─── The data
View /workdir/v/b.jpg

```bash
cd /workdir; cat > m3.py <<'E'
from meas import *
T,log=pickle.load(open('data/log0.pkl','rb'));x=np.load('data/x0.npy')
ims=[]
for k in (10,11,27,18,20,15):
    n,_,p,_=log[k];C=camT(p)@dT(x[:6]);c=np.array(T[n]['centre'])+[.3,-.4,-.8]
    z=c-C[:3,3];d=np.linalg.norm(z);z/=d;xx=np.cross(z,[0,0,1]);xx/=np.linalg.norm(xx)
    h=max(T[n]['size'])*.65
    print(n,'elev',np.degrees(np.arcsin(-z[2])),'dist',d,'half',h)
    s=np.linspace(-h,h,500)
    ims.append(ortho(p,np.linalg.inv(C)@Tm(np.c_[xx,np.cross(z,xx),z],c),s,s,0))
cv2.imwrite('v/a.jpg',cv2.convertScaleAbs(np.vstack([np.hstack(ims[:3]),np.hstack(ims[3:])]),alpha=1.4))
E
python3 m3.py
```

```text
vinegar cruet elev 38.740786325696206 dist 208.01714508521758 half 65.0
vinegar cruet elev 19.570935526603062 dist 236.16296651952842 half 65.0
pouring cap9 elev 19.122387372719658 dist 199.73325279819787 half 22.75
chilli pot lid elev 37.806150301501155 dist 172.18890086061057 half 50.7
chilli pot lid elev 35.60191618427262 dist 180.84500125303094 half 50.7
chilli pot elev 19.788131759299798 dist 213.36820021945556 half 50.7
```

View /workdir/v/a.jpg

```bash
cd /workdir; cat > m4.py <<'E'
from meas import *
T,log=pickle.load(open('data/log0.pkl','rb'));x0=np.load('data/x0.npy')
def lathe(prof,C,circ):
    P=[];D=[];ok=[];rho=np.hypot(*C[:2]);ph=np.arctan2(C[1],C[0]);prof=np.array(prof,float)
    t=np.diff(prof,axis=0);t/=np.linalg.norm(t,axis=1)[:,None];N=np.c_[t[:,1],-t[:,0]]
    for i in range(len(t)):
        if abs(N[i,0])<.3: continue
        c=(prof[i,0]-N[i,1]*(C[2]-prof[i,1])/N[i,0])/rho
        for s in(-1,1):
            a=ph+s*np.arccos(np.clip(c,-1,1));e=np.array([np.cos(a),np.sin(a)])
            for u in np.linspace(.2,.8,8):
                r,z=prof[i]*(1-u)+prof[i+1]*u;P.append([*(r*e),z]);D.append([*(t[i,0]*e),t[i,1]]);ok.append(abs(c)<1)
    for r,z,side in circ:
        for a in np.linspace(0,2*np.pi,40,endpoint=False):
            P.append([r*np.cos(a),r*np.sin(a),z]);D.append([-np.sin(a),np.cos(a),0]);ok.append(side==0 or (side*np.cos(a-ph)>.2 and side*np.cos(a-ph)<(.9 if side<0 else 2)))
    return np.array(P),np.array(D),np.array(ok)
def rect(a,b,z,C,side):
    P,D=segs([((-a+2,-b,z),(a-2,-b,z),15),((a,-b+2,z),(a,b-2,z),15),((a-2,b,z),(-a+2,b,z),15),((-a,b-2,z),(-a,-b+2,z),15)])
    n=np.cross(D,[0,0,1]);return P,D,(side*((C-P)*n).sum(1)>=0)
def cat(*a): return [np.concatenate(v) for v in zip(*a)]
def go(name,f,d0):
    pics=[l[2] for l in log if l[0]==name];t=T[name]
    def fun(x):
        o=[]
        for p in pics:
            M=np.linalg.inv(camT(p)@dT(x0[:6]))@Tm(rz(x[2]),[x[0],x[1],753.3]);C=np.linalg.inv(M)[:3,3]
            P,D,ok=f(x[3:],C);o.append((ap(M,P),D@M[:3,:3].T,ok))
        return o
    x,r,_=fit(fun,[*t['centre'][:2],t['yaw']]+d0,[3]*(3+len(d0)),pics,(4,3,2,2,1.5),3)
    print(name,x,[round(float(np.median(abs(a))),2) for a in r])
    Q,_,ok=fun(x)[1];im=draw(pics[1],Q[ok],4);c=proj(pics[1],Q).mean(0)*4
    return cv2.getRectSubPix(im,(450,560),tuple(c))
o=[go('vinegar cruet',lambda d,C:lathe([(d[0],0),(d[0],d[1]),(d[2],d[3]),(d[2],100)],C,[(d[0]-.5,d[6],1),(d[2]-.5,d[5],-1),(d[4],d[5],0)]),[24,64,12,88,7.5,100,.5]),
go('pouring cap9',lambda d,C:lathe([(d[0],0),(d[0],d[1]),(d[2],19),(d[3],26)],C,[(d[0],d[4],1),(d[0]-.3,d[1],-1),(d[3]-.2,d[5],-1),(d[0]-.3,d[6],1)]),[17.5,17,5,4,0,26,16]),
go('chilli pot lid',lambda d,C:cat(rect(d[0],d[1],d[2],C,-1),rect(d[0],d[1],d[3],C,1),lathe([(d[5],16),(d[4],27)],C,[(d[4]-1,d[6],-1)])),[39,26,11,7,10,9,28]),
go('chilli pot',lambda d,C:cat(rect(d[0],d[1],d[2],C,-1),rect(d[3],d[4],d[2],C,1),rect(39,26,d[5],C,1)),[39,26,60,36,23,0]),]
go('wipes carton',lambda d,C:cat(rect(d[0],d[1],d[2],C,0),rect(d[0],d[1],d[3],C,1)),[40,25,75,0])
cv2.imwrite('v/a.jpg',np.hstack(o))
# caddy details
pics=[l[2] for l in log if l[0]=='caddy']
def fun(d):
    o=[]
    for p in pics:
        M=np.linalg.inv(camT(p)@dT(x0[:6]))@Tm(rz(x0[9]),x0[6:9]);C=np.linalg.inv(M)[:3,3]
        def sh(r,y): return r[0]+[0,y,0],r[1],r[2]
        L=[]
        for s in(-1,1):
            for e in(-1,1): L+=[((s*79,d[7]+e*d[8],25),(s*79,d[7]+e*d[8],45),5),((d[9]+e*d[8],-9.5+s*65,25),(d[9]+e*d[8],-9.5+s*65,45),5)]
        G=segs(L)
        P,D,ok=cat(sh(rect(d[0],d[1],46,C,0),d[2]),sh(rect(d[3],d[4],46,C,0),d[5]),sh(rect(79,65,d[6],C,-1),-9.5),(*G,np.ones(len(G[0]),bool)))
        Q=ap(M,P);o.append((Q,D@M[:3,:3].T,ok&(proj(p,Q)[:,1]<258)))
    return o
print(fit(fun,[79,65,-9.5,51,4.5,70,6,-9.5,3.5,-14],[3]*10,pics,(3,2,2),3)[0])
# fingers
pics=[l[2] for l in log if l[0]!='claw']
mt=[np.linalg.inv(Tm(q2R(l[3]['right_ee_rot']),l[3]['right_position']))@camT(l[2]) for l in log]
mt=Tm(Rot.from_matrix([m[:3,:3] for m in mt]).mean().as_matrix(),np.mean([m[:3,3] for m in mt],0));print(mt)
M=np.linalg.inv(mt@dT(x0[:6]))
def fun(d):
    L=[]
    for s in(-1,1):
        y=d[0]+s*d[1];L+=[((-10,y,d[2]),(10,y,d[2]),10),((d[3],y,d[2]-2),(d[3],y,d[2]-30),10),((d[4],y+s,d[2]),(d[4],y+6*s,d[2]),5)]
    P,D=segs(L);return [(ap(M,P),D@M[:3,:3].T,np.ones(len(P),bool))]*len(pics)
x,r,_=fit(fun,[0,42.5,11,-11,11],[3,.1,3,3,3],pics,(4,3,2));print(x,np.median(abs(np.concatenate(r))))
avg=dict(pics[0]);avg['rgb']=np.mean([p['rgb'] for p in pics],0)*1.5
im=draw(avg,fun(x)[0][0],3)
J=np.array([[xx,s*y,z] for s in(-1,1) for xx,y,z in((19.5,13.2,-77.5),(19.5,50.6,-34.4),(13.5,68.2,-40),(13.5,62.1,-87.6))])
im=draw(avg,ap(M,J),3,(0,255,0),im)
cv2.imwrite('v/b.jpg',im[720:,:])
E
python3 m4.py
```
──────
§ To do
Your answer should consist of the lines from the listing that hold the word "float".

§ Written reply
    P=[];D=[];ok=[];rho=np.hypot(*C[:2]);ph=np.arctan2(C[1],C[0]);prof=np.array(prof,float)
    print(name,x,[round(float(np.median(abs(a))),2) for a in r])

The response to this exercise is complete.